Wednesday, July 17, 2019

Challenges


Coping skills. When do they kick in? Why are they needed? Are these skills up to the task? When do we know when we need help with them?


All good questions. I bet you and I don’t usually think of them. Only when we are challenged by something. The car breaks down. It won’t start. Worse, it stops working while on a highway far from home. Or the refrigerator loses its cool and the freezer begins thawing. The furnace quits on a very cold day, or the air conditioning conks out during a hot and humid weather.


What do you do in the instant? Anything?  How does your mind work through solutions or possible actions? Is there a panic at first, resignation later, or an active solving process engaged? Do you have a cell phone handy? If so, who do you call? What do you need from them?


Years ago, I had four cars in the household. It was great. If one of the cars didn’t work, or was tied up in a repair shop, we had options. Later, when there were only two of us in the household and we each had a car, we relied on the other to come retrieve us and help supervise getting help. Cell phones made the emergency much more manageable.


Coming home from a 9-day trip, I returned to a widespread power outage during a hot streak of weather. Storms had roared through and the power company was still working to restore power. It took two days. Meanwhile, what did we do? We went to a local hotel, and luckily personal relationships in the Chamber of Commerce snagged us a good room at a discount.


Ill health is a challenge not easily handled, especially if no fix is available, or if the fix requires major surgery and lifelong changes we adapt to.
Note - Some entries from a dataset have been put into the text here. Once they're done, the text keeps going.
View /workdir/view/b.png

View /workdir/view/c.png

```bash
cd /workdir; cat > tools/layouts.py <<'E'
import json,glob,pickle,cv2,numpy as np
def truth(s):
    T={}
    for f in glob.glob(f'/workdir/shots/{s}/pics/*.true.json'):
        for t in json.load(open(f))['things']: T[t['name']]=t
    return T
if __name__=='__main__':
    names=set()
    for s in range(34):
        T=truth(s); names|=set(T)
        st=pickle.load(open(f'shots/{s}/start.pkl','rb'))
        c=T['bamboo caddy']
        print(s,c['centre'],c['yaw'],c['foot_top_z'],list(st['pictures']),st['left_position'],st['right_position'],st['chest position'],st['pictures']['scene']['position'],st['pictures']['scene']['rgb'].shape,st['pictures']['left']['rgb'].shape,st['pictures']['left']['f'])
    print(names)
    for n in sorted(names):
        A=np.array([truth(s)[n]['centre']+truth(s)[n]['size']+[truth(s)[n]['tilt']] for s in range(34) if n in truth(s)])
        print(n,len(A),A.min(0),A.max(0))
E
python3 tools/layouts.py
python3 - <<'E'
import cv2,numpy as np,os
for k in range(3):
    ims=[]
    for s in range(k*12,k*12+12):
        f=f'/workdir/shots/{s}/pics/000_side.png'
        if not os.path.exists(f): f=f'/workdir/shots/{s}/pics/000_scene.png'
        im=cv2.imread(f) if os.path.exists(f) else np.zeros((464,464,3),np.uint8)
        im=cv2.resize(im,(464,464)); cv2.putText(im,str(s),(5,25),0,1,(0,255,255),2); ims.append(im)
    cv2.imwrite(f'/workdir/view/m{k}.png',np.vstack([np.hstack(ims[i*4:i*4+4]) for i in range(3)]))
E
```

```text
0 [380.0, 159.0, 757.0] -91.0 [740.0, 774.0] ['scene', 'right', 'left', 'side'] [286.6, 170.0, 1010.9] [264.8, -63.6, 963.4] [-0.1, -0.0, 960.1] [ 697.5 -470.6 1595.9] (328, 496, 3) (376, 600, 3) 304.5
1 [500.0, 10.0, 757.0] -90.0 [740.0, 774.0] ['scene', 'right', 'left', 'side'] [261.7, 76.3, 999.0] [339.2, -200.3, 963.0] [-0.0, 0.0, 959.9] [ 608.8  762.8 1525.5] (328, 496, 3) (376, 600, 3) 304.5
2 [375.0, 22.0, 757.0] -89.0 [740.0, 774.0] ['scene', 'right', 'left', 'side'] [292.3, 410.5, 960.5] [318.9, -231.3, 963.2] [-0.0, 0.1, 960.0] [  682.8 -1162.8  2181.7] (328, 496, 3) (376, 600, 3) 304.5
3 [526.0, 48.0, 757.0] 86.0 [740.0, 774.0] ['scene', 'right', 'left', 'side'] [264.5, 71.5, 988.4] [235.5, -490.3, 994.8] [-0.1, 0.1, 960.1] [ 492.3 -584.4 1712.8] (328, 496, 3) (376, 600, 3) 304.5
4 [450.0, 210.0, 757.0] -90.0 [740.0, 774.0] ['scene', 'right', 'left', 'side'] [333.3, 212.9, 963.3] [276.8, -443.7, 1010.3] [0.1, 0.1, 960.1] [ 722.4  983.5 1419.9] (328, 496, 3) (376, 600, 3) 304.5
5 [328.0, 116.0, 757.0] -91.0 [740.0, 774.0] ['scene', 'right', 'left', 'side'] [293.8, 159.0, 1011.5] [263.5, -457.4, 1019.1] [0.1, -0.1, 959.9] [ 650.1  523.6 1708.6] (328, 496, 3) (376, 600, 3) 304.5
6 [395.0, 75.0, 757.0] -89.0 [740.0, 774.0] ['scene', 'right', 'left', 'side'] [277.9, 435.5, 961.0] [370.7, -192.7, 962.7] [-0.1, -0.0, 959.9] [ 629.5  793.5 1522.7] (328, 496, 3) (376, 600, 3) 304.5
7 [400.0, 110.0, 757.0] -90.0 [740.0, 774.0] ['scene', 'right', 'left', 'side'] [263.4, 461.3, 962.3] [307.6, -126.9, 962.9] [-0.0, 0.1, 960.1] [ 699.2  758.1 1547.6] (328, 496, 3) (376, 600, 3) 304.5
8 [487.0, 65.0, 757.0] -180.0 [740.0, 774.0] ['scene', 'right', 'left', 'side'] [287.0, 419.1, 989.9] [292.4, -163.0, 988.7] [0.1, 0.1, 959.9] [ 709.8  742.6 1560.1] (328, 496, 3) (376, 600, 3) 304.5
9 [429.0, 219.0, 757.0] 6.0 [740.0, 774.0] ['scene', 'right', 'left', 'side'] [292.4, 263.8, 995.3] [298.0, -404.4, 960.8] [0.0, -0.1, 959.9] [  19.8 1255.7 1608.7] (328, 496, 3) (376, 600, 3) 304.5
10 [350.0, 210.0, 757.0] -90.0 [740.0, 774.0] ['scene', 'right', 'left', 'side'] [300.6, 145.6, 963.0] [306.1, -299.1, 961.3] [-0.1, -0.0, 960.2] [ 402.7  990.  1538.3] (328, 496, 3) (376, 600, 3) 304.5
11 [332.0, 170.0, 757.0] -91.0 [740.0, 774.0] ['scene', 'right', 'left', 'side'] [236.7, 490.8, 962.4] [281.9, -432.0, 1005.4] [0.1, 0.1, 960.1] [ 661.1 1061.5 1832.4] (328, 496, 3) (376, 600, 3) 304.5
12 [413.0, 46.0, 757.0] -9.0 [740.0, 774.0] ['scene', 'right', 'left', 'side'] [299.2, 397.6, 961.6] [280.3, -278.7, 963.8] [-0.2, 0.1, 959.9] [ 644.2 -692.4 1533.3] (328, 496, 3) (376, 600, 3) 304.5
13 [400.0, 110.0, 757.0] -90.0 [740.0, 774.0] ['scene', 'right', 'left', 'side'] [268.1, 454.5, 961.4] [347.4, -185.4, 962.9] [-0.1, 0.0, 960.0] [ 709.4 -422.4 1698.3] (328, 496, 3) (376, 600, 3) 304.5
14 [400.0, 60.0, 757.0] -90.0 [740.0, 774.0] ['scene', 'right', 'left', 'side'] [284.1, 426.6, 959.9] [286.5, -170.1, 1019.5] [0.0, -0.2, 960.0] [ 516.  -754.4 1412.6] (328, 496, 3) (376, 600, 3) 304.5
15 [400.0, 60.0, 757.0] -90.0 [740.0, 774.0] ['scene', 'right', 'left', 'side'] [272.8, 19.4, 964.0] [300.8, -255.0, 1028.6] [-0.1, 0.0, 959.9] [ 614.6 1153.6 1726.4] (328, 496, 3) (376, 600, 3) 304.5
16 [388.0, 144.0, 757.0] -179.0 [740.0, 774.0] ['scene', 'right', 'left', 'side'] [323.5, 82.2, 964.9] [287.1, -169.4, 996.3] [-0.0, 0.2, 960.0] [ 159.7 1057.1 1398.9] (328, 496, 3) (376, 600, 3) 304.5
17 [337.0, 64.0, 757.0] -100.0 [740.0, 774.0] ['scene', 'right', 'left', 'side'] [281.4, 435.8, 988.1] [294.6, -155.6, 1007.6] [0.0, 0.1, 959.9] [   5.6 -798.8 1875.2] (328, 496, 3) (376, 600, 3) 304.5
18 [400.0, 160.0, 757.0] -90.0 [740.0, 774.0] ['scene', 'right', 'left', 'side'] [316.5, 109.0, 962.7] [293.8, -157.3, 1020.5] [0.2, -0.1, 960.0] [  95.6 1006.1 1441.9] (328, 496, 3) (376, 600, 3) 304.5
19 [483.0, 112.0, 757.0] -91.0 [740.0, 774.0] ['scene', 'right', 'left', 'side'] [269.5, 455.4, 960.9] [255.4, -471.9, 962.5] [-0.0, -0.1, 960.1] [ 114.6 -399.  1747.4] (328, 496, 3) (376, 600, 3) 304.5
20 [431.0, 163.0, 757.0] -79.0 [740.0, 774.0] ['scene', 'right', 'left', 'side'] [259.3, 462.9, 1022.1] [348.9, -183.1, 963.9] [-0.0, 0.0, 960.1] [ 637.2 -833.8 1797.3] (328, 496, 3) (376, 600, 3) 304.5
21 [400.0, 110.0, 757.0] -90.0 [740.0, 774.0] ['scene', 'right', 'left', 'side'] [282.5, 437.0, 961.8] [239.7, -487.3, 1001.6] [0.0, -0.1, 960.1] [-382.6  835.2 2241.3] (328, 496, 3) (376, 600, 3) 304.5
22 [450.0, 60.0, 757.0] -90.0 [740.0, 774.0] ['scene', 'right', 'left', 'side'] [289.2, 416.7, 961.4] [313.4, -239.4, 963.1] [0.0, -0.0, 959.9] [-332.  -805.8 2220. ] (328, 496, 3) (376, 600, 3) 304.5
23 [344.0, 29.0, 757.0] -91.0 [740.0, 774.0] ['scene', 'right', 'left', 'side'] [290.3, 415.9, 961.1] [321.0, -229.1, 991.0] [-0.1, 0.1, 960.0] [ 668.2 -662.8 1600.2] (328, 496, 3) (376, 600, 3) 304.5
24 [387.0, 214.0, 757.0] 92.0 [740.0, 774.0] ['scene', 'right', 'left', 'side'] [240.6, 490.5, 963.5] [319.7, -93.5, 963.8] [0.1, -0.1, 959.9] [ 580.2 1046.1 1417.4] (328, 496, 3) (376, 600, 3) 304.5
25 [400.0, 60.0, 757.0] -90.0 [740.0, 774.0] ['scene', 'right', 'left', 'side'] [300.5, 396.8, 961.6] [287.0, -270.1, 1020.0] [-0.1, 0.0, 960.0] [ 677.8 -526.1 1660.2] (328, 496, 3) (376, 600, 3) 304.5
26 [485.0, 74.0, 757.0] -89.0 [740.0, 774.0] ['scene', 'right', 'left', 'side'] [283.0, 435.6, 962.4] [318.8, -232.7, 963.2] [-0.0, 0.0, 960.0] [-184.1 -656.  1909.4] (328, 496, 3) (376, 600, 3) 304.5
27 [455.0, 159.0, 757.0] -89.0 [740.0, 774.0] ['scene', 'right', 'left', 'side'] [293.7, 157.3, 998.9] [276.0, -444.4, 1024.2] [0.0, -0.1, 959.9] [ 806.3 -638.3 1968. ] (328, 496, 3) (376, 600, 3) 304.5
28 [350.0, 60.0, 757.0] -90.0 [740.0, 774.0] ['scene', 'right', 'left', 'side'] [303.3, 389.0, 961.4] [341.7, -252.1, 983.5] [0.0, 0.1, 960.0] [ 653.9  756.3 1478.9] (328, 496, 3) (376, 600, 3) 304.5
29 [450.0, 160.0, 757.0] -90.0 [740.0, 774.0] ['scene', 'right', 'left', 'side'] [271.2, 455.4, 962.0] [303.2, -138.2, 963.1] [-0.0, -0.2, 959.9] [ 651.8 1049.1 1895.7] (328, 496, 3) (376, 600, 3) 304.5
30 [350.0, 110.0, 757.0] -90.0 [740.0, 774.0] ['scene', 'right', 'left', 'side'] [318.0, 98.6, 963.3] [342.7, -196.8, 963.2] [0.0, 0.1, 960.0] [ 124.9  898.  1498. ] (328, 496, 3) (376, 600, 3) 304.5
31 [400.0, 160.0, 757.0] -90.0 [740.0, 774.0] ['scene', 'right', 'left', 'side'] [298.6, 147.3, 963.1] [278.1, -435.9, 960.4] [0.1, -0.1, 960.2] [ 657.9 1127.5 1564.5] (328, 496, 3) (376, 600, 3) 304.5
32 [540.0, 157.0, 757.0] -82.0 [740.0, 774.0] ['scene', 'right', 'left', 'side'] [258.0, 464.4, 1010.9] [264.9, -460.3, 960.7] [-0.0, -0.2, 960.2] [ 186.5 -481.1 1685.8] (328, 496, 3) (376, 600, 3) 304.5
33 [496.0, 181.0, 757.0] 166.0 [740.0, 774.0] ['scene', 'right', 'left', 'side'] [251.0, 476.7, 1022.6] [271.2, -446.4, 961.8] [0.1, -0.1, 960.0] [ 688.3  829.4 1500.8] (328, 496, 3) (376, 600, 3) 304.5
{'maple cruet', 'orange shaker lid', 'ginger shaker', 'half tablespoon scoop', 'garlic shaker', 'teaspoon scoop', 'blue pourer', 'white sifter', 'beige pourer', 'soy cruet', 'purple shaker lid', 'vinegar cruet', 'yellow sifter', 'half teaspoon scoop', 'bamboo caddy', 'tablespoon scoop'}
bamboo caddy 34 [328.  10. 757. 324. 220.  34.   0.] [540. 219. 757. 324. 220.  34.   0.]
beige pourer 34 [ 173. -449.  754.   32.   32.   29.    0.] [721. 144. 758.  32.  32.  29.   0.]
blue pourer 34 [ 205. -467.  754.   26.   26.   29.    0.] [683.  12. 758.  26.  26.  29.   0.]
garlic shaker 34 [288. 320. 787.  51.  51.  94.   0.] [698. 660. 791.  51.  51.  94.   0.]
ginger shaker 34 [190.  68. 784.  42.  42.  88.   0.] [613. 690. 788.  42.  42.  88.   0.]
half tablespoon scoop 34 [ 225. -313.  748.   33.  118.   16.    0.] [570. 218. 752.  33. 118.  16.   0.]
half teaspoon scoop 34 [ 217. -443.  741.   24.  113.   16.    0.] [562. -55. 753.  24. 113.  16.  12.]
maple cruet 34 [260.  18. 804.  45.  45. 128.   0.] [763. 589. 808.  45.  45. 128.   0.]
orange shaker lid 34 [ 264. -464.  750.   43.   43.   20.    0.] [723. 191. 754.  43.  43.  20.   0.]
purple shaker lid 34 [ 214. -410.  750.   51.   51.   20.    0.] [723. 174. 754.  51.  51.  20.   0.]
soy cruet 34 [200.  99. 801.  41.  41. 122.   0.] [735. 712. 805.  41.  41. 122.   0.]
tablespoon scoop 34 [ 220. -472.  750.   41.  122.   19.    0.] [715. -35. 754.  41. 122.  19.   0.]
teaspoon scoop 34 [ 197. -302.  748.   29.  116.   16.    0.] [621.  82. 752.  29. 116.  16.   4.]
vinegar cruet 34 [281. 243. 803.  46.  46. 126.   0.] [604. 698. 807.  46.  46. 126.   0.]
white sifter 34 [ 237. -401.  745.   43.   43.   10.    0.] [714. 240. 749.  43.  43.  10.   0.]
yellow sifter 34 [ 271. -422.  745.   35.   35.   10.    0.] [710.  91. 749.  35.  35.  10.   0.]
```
Ageing is a challenge. We change to fit circumstances. It is that simple. These challenges are special; they provide a specter of ongoing troubles leading to an unhappy future. How do we cope with all of this?


Social issues affecting us personally, or people close to us among our family or friends, have special meaning for us. We follow those issues in the press. We think of solutions and ideal outcomes over time. We may even become activists in a cause to urge positive change. Without those actions, how would we cope?


Self-image is a challenge. Are we attractive to others or not? Is our personality engaging and pleasant? Am I viewed as a push-over or a harsh person to deal with? Do people readily trust me? Like me? Whatever? Is this important? Am I creating a problem that doesn’t exist? Why do I care?


Coping skills steer our way through difficulties. We find ways to make the best of negative situations. Later we even learn to laugh about them. Working through the problems and challenges positively takes discipline and flexibility. We do not control the future. We don’t have all the answers. We live and learn. Sometimes our journeys are long and very complicated. In those very hard times we usually have help from family and friends.


It is times such as those we realize we are not alone, and community embraces us. If it doesn’t, perhaps we didn’t let others know of our needs? Perhaps we haven’t been engaged in the community to be known? Whatever, humankind is a social context. Best we develop coping skills worthy of that lifesaving context.